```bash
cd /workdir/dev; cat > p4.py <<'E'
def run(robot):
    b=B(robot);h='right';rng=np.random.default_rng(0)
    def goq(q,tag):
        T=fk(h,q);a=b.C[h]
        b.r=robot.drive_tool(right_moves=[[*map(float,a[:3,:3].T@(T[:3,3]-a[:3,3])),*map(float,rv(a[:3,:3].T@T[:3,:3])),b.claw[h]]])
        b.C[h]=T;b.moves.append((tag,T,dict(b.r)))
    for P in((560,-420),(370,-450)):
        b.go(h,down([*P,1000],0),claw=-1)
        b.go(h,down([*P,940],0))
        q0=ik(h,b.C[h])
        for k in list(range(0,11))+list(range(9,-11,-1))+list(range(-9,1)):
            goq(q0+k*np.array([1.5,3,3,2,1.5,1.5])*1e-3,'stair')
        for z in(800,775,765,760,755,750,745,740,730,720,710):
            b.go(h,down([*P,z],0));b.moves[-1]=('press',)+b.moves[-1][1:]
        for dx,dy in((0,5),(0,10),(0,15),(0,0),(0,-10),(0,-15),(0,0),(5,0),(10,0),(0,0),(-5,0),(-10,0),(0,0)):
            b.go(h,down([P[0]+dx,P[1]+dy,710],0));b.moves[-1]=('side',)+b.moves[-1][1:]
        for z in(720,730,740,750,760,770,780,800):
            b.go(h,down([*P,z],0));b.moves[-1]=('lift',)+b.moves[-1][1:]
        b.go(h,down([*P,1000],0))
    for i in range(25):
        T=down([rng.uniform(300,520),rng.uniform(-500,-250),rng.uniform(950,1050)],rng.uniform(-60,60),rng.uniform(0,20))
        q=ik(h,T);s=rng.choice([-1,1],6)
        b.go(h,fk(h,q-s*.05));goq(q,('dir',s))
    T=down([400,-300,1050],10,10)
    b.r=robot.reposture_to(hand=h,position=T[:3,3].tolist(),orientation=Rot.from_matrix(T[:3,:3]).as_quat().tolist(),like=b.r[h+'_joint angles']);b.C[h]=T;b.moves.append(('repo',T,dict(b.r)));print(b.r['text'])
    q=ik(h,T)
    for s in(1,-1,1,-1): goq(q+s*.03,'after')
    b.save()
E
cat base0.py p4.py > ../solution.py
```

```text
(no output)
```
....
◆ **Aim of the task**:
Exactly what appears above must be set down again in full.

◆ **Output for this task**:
```bash
cd /workdir/dev; cat > p4.py <<'E'
def run(robot):
    b=B(robot);h='right';rng=np.random.default_rng(0)
    def goq(q,tag):
        T=fk(h,q);a=b.C[h]
        b.r=robot.drive_tool(right_moves=[[*map(float,a[:3,:3].T@(T[:3,3]-a[:3,3])),*map(float,rv(a[:3,:3].T@T[:3,:3])),b.claw[h]]])
        b.C[h]=T;b.moves.append((tag,T,dict(b.r)))
    for P in((560,-420),(370,-450)):
        b.go(h,down([*P,1000],0),claw=-1)
        b.go(h,down([*P,940],0))
        q0=ik(h,b.C[h])
        for k in list(range(0,11))+list(range(9,-11,-1))+list(range(-9,1)):
            goq(q0+k*np.array([1.5,3,3,2,1.5,1.5])*1e-3,'stair')
        for z in(800,775,765,760,755,750,745,740,730,720,710):
            b.go(h,down([*P,z],0));b.moves[-1]=('press',)+b.moves[-1][1:]
        for dx,dy in((0,5),(0,10),(0,15),(0,0),(0,-10),(0,-15),(0,0),(5,0),(10,0),(0,0),(-5,0),(-10,0),(0,0)):
            b.go(h,down([P[0]+dx,P[1]+dy,710],0));b.moves[-1]=('side',)+b.moves[-1][1:]
        for z in(720,730,740,750,760,770,780,800):
            b.go(h,down([*P,z],0));b.moves[-1]=('lift',)+b.moves[-1][1:]
        b.go(h,down([*P,1000],0))
    for i in range(25):
        T=down([rng.uniform(300,520),rng.uniform(-500,-250),rng.uniform(950,1050)],rng.uniform(-60,60),rng.uniform(0,20))
        q=ik(h,T);s=rng.choice([-1,1],6)
        b.go(h,fk(h,q-s*.05));goq(q,('dir',s))
    T=down([400,-300,1050],10,10)
    b.r=robot.reposture_to(hand=h,position=T[:3,3].tolist(),orientation=Rot.from_matrix(T[:3,:3]).as_quat().tolist(),like=b.r[h+'_joint angles']);b.C[h]=T;b.moves.append(('repo',T,dict(b.r)));print(b.r['text'])
    q=ik(h,T)
    for s in(1,-1,1,-1): goq(q+s*.03,'after')
    b.save()
E
cat base0.py p4.py > ../solution.py
```

```text
(no output)
```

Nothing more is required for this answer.